118 projets de biométhane dans le Grand Est

« Le Grand Est est la première région de France sur la dynamique des projets », souligne Thierry Daniel. Avec les 118 projets déjà lancés, à comparer aux 13 sites actuellement opérationnels, la région pourrait produire 2 731 GWh, soit l’équivalent de la consommation de 230 000 logements. Si on considère l’ensemble du territoire, 661 projets sont lancés, pour une capacité de 14 000 GWh, soit la consommation de 1,2 million de logements. « En 2018, les capacités d’injection de biométhane dans le réseau ont déjà doublé dans le Grand Est, pour atteindre 174 GWh, soit la consommation de 15 000 logements », précise le délégué Nord-Est de GRTgaz. La région n'est pas à la seule à s'indigner du projet gouvernemental : le PPE suscite également l'incompréhension de la filière dans les Hauts-de-France.

Les projets mis en danger par le PPE sont plutôt les unités de méthanisation situées en milieu rural, à l’image de celui de la Fère-Champenoise, dans la Marne. C’est en plein milieu des champs que trois dômes ont été bâtis pour accueillir des effluents agricoles et les transformer en 13 millions de KwH de biométhane, soit la consommation de 1 100 logements. Selon les porteurs du projet, un « atout de poids réside dans l’utilisation du digestat, le résidu du processus, pour amender les sols et alimenter les plants, à la place des produits chimiques et autre engrais de synthèse ».
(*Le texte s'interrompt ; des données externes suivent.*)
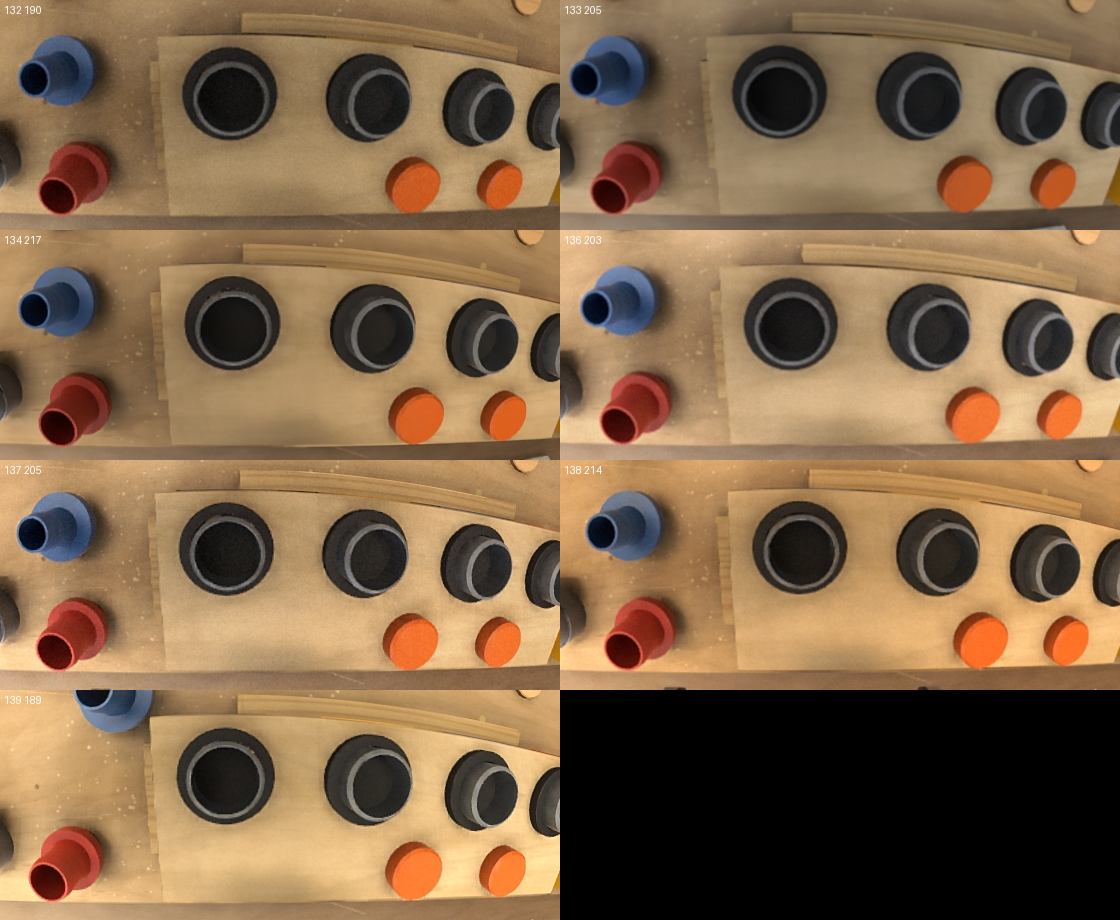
« La principale contrainte est budgétaire »

Production de gaz, économie circulaire, CO2 en diminution : le tableau semble idéal. Qu’est-ce qui a pu amener le gouvernement à tempérer les ambitions d’une filière émergente ? Si certains évoquent des lobbys liés à l’énergie, bien mieux organisés que ceux du gaz, d’autres pointent du doigt les nuisances liées au processus. À proximité des installations, les riverains parlent d’odeur, source de gêne, mais aussi symptôme d’un problème : les fuites. Si personne n’est aujourd’hui capable de dire quelle est l’ampleur exacte du phénomène, évalué à 0 % pour les plus optimistes et 10 % pour les plus inquiets, les scientifiques savent que le méthane a un potentiel de réchauffement du climat 25 fois supérieur à celui du CO2. Le process de méthanisation génère aussi d'autres gaz, comme le sulfure d'hydrogène ou l'ammoniac, loin d'être sans danger.

C'est au mois de juin que la version définitive du PPE sera adoptée. « Il me semble que la principale contrainte est budgétaire », estime Thierry Daniel. En effet même avec une trajectoire vers les 6 % en 2028 à un tarif de rachat qui tendrait vers les 60 € du MWh, le coût lié au soutien de la filière sur la période est estimé à près de 8 milliards d'euros.